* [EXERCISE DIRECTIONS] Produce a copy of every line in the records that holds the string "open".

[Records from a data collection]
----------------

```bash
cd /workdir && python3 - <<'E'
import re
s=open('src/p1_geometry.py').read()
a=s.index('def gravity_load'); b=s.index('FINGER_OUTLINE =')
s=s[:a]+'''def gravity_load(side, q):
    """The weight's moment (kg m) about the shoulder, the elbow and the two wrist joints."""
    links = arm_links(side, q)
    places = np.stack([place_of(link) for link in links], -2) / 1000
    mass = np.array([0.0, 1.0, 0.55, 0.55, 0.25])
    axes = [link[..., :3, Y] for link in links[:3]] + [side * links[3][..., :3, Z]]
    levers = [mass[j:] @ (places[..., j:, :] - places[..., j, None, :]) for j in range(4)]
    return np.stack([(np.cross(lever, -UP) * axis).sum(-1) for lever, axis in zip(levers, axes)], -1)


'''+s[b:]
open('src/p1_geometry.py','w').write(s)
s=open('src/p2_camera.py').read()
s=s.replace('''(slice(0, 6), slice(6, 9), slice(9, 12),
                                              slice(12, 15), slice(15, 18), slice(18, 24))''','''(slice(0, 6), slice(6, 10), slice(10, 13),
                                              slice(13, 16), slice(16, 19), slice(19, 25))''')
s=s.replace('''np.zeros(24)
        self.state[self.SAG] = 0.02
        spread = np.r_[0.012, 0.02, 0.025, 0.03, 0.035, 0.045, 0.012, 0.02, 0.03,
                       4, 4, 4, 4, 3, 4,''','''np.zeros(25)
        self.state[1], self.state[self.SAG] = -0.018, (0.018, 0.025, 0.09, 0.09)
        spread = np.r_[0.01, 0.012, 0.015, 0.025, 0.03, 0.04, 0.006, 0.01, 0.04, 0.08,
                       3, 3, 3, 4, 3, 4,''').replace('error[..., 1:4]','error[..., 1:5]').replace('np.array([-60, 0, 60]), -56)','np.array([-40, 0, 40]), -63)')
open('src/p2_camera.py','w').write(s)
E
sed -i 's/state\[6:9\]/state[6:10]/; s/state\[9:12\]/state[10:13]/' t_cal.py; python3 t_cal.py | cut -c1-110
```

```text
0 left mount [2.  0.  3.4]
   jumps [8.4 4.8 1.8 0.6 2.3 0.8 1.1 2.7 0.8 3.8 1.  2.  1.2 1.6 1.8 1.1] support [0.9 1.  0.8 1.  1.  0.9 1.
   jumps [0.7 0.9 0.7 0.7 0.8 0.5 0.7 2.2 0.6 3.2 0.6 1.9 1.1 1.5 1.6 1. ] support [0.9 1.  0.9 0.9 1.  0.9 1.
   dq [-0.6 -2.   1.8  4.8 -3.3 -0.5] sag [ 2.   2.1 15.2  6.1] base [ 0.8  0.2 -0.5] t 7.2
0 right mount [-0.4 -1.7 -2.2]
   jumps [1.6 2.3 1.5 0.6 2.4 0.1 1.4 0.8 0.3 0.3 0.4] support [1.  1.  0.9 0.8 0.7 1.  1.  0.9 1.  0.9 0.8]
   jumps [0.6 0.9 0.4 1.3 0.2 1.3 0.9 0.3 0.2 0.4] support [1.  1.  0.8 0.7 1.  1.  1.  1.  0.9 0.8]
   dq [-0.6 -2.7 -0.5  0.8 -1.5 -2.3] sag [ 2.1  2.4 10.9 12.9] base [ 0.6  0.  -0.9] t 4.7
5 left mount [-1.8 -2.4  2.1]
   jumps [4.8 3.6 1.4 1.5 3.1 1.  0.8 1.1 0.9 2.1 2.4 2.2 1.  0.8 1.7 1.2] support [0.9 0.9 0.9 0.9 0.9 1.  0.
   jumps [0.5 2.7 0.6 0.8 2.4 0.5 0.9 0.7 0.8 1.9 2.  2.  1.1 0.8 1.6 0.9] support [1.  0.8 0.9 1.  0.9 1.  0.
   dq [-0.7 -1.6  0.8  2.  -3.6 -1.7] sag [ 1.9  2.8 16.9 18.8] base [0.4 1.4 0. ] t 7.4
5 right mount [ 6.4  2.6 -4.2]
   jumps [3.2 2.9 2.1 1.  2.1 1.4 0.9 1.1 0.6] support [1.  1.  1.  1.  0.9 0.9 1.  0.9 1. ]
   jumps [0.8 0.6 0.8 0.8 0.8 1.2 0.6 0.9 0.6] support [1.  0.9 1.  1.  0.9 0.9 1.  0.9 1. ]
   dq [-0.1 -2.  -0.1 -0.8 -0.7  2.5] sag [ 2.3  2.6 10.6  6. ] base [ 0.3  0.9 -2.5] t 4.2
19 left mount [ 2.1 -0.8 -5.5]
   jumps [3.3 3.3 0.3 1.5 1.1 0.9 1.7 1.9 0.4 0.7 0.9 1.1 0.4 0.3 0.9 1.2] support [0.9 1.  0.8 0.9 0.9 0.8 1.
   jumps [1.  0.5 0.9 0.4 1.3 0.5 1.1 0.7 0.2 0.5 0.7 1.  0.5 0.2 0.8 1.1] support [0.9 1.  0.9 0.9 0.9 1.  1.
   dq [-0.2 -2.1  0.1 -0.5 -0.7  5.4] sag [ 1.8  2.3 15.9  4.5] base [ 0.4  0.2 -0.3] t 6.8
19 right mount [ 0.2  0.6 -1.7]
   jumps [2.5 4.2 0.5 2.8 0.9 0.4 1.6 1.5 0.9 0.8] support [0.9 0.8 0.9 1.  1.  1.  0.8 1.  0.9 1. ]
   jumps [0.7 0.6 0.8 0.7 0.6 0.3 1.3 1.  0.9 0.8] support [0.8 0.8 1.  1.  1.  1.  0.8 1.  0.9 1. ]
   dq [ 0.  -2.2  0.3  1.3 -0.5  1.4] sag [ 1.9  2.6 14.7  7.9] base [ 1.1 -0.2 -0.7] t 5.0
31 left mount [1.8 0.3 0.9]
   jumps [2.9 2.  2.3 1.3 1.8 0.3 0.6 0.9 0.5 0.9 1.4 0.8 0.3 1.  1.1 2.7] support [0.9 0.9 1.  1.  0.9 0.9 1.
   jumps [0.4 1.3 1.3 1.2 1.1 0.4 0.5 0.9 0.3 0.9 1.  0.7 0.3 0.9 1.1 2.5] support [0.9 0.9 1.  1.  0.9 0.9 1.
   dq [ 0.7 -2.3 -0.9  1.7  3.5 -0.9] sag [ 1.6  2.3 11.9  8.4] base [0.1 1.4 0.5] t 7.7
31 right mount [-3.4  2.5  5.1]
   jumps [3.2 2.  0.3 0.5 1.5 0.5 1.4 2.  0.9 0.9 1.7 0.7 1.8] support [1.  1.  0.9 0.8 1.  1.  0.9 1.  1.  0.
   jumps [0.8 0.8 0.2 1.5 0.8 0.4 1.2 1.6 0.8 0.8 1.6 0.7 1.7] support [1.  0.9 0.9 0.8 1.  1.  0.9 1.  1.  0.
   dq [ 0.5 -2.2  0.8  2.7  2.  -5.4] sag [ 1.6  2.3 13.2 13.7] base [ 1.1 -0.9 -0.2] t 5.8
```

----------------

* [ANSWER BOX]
s=open('src/p1_geometry.py').read()
open('src/p1_geometry.py','w').write(s)
s=open('src/p2_camera.py').read()
open('src/p2_camera.py','w').write(s)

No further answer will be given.